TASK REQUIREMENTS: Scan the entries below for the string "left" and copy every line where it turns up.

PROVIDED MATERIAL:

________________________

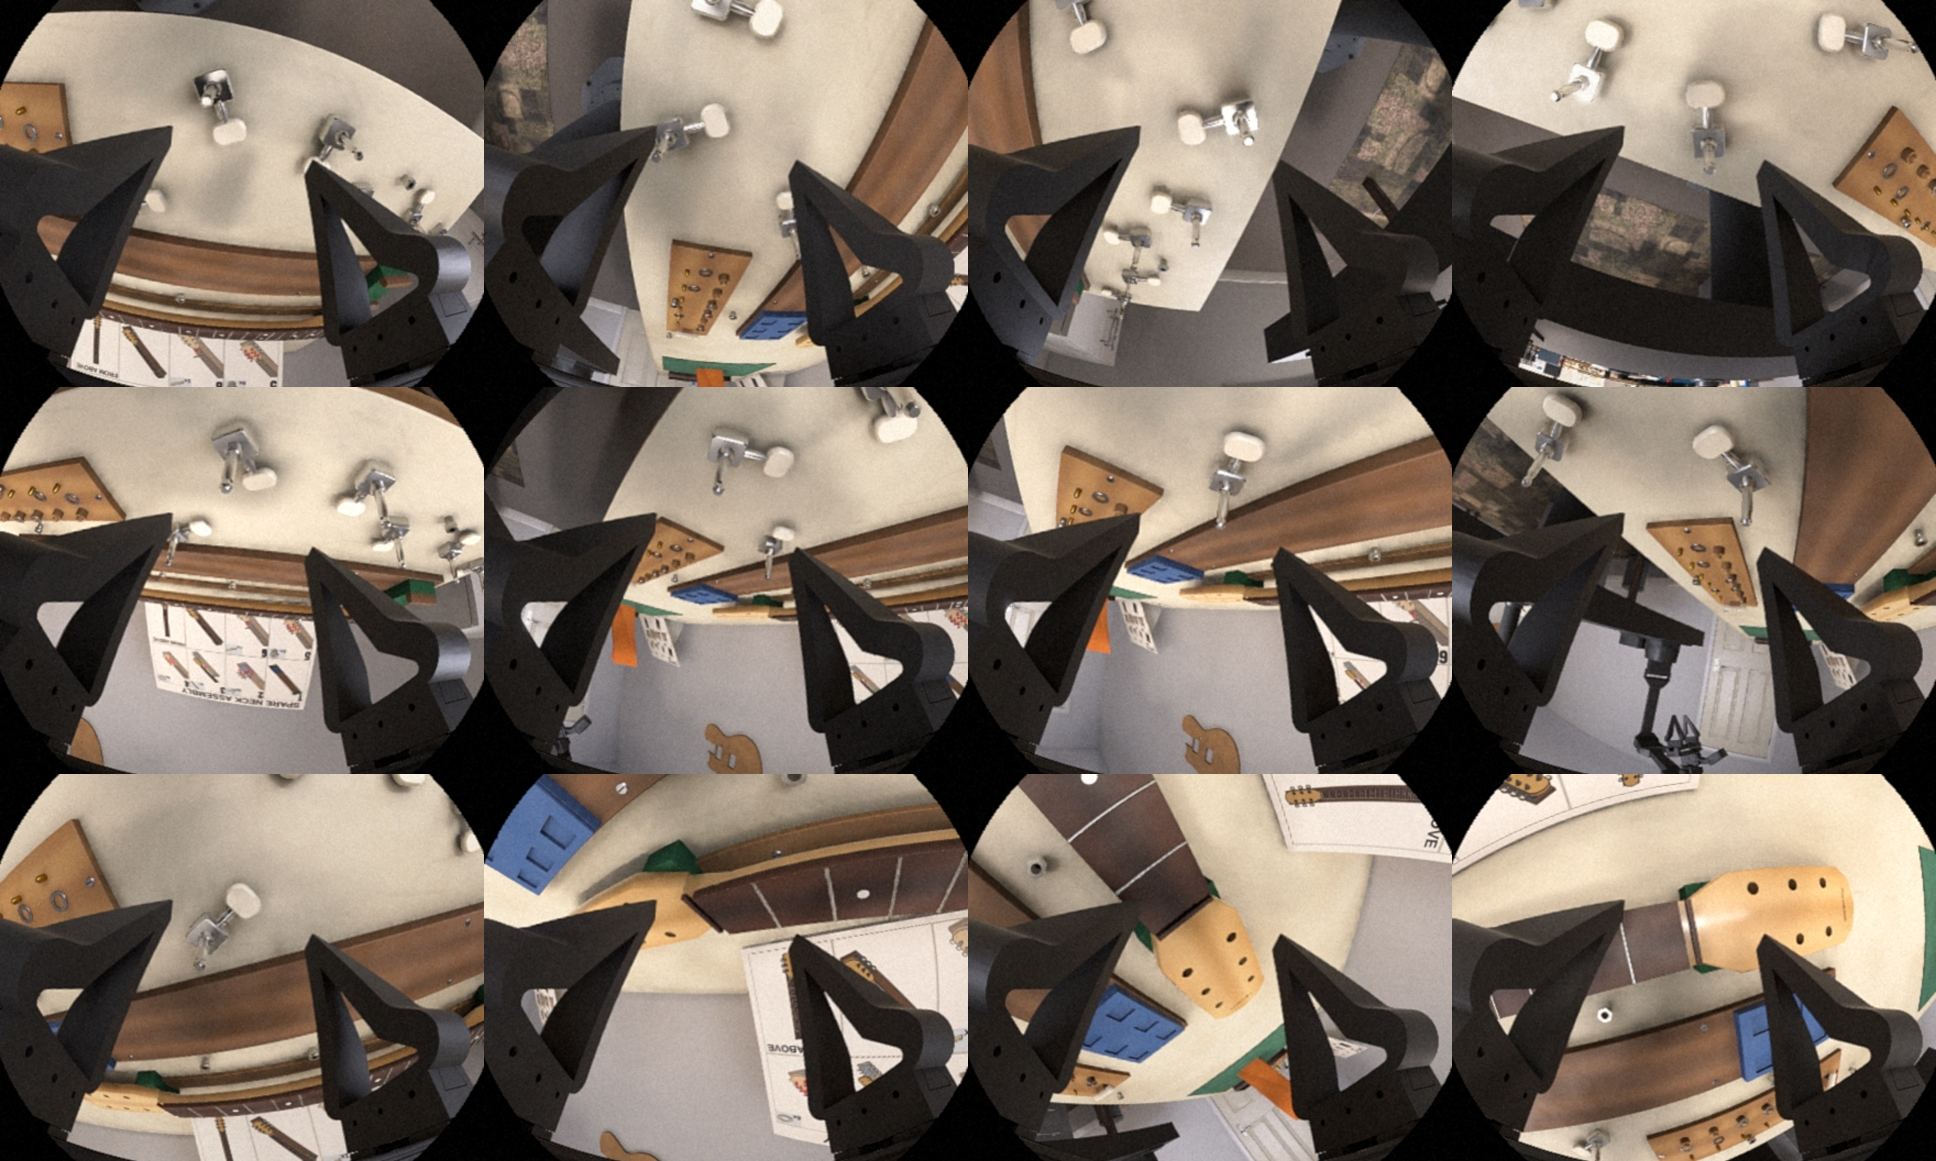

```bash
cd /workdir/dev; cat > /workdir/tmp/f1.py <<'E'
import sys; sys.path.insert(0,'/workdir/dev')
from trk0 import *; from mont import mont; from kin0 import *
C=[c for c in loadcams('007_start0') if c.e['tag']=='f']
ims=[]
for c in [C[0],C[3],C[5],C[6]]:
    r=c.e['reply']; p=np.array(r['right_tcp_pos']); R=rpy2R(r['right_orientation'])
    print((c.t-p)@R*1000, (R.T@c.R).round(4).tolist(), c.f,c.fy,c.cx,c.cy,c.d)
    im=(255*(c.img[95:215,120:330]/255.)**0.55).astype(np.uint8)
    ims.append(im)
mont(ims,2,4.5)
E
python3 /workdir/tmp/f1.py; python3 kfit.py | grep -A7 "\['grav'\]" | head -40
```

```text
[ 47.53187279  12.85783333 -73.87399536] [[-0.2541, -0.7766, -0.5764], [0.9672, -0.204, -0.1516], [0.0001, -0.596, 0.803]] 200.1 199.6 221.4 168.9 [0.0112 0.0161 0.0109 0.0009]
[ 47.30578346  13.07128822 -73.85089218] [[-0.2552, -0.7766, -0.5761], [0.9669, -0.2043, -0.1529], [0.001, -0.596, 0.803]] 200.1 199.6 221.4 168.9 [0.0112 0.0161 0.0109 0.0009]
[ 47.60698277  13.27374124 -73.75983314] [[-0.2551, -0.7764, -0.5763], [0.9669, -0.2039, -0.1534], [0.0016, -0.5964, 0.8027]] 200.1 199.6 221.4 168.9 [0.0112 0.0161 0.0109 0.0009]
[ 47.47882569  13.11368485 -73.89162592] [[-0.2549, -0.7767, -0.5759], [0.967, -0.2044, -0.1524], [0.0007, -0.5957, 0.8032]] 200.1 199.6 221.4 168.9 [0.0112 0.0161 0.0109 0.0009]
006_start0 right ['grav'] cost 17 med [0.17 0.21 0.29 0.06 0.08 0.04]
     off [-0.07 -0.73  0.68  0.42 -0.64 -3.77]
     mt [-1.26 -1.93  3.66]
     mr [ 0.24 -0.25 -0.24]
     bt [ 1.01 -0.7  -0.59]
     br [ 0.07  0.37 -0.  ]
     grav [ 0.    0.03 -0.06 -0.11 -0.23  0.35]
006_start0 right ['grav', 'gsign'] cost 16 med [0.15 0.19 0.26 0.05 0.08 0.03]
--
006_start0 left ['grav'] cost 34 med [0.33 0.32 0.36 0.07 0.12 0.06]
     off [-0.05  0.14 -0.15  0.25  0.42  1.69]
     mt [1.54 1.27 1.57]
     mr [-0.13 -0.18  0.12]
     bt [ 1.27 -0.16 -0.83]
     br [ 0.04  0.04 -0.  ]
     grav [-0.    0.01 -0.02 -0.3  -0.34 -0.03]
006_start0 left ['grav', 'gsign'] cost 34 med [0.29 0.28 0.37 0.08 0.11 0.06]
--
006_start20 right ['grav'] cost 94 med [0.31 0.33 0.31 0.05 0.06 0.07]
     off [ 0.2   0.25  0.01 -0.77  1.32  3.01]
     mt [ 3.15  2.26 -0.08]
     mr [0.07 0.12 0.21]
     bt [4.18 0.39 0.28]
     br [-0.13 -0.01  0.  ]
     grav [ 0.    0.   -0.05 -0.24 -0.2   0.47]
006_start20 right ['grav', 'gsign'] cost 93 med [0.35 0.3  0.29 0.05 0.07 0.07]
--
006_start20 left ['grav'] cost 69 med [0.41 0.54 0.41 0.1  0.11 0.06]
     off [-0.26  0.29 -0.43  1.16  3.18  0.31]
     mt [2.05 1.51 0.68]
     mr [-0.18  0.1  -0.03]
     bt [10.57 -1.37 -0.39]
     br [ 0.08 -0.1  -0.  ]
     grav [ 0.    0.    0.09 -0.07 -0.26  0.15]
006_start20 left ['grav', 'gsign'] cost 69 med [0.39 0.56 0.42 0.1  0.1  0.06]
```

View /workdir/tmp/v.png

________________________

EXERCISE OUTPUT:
006_start0 left ['grav'] cost 34 med [0.33 0.32 0.36 0.07 0.12 0.06]
006_start0 left ['grav', 'gsign'] cost 34 med [0.29 0.28 0.37 0.08 0.11 0.06]
006_start20 left ['grav'] cost 69 med [0.41 0.54 0.41 0.1  0.11 0.06]
006_start20 left ['grav', 'gsign'] cost 69 med [0.39 0.56 0.42 0.1  0.1  0.06]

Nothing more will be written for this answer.